2. Input-Output: Like our RNN encoder-decoder architecture with attention, during translation, we want to know the word which words in the input sequence corresponds to the translation.

3) Output-Output: Instead of the connections, I wanted to show the weights in the corresponding diagram. Do you notice anything different?

In the translated output, it’s as if the network is not looking ahead in the translated sequence. This is logical since during translation you don't want your network to already attend over words that it hasn’t translated yet. In the example above, we see active weights words that came before “die”. This is a nifty trick used where you push the similarity matrix to a large negative number, so post softmax those probabilities go to 0. It’s referred to as masked self-attention.

Computations for self-attention:

  1. Inputs vector X ( Shape: Nx,Dx)
  2. Key Matrix: W_k ( Shape: Dx,Dq)
  3. Value Matrix: W_v ( Shape: Dx,Dv)
  4. Query Matrix: W_q ( Shape: Dx, Dq): The only new learnable matrix, which converts our inputs to queries
Query Vectors

That’s the only difference, we find the keys, values, similarities & output in a similar way to generalization #3.

Self-attention is permutation equivariant:

This means that any permutations in the input will result in the exact same output but permuted in a similar way. This means if you changed the order of the sentence, the model wouldn’t really know. This is why the authors embed an extra positional encoding with the input.

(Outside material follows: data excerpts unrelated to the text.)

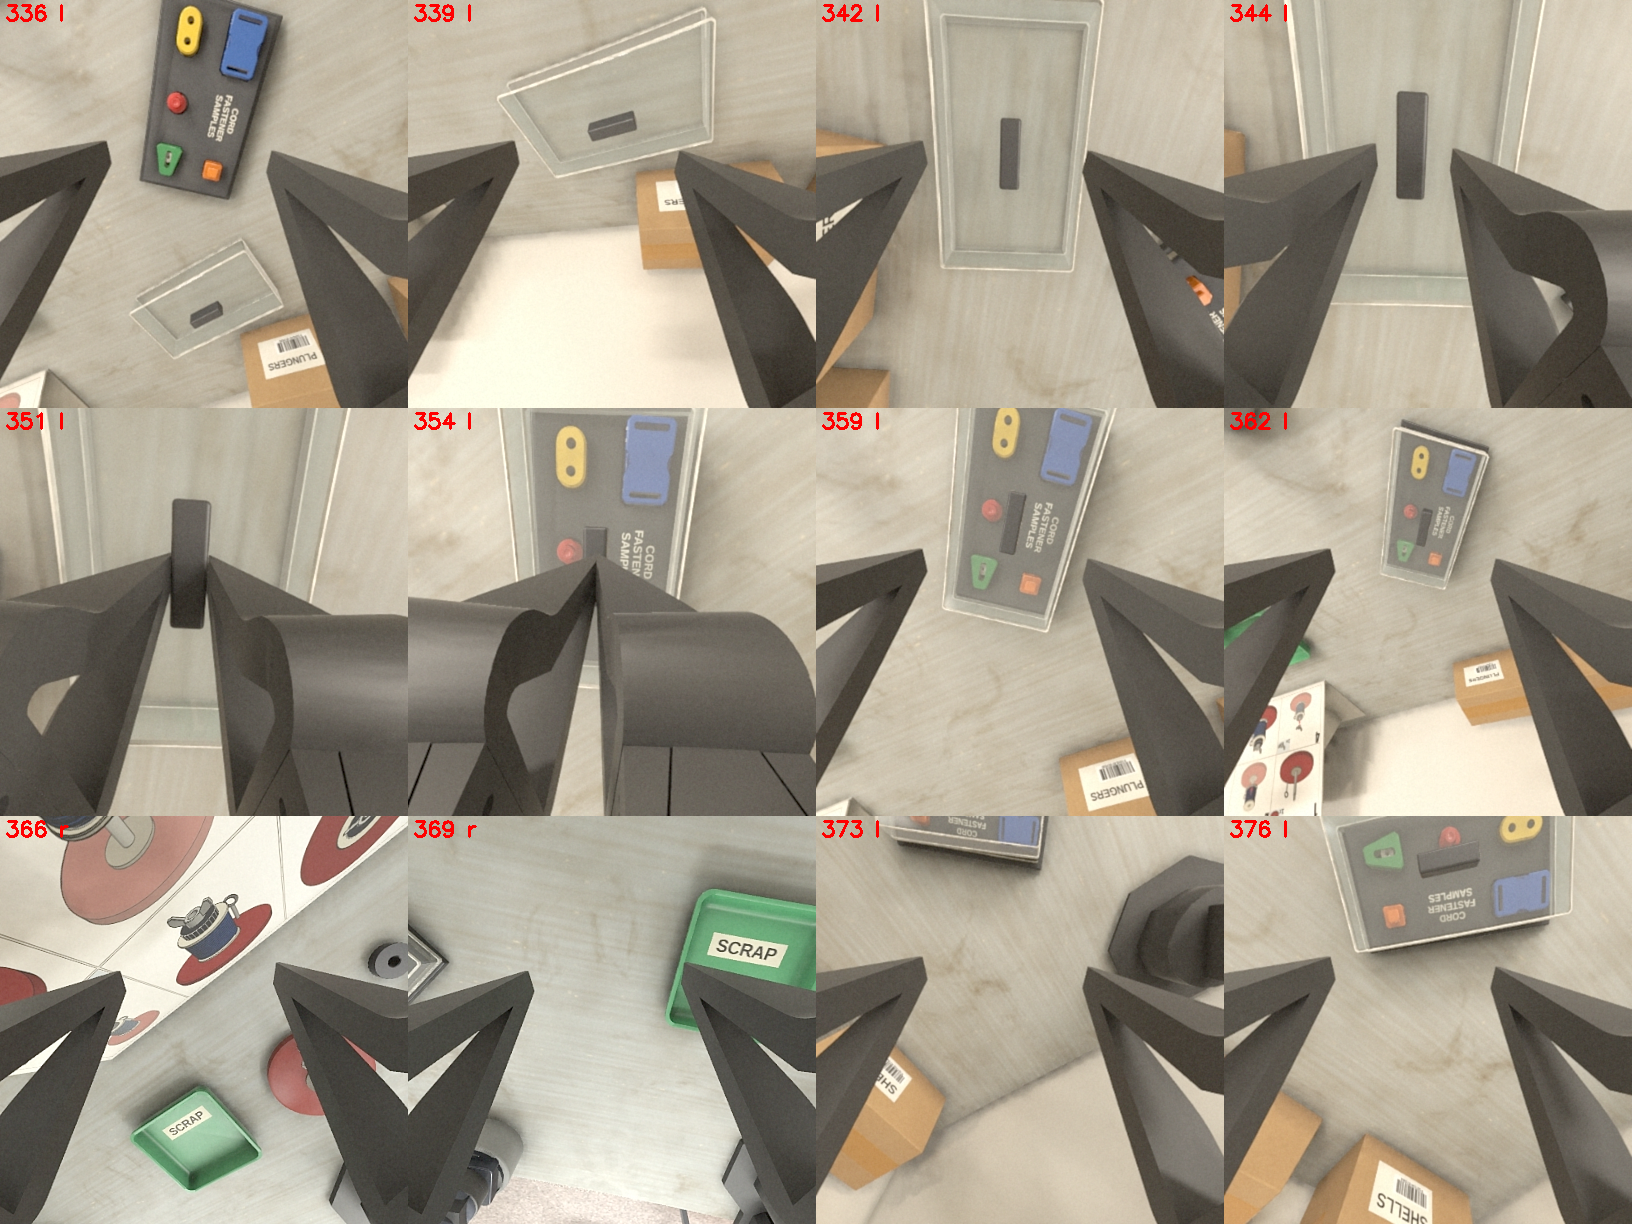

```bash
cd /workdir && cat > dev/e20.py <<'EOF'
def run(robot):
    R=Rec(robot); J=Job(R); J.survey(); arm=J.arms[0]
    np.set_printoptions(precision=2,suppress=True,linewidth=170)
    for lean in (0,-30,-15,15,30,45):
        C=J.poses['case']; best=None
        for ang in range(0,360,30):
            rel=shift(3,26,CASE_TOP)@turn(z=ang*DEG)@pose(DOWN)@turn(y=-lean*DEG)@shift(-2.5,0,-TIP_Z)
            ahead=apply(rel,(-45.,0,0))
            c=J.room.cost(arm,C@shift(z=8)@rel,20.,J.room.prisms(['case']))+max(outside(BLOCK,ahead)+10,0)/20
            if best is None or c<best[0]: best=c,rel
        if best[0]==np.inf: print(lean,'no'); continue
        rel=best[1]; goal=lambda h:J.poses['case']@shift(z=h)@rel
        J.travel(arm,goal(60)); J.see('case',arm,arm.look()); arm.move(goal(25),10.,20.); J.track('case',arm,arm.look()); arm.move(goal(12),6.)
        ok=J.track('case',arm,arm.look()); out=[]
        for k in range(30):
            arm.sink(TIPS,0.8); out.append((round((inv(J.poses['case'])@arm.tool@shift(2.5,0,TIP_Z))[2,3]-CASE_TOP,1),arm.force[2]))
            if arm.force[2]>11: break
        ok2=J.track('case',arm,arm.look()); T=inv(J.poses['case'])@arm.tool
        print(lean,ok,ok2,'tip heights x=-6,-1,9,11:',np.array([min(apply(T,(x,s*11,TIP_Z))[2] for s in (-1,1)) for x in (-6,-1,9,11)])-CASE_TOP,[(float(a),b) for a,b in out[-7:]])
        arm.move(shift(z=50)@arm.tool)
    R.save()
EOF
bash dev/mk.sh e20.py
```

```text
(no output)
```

Generalization #5 Multi-Headed Self-attention

Multi-Headed self-attention as described in the paper

Instead of having one single self-attention block, we repeat this computation 8 times. Different sets of Key, Value & Query matrices are used to transform our input. We also lower the dimensions of each of these heads to keep it computationally similar to that of a single attention head. For instance, if we had used 512 as our model dimensions earlier, and if we had to split into 8 heads. We would use 64 as the dimension for each of our Key, Value & Query Matrix. Finally, when we concatenate all these 8 heads we would get an output dimensionality of (*Nx,64x8). But our input is that of (*Nx,512), which should be the same size as our output. Therefore would need another matrix W_o of shape (64x8, 512) to transform the output from our attention heads to (*Nx,512).

Example:We have a sentence which needs to be translated:"The boy plays on the field" We assume an embedding dimension of 512 for each word.Therefore our input X is of size (5,512)Now, let's assume 8 attention heads and an query dim of 64.Therefore each of our matrices (key,query&value) would be of size (512,64).Post applying the self-attention mechnaism each of these 8 heads would give us an output of (5,64).Now if we concatenate 8 of these matrices we would get one giant matrix of size (5,64*8) which would finally be transformed by the W_0 matrix to the same size as our input vector (5,512)

Other layers

Post this self-attention layer, there is layer normalization followed by a fully connected network. Additionally, there are residual connections between inputs and outputs between all of these layers. The same block of attention-normalization-feed-forward networks is repeated. They are used for both the encoder and the decoder. I intend to dig deeper into them in another article with a practical coded example.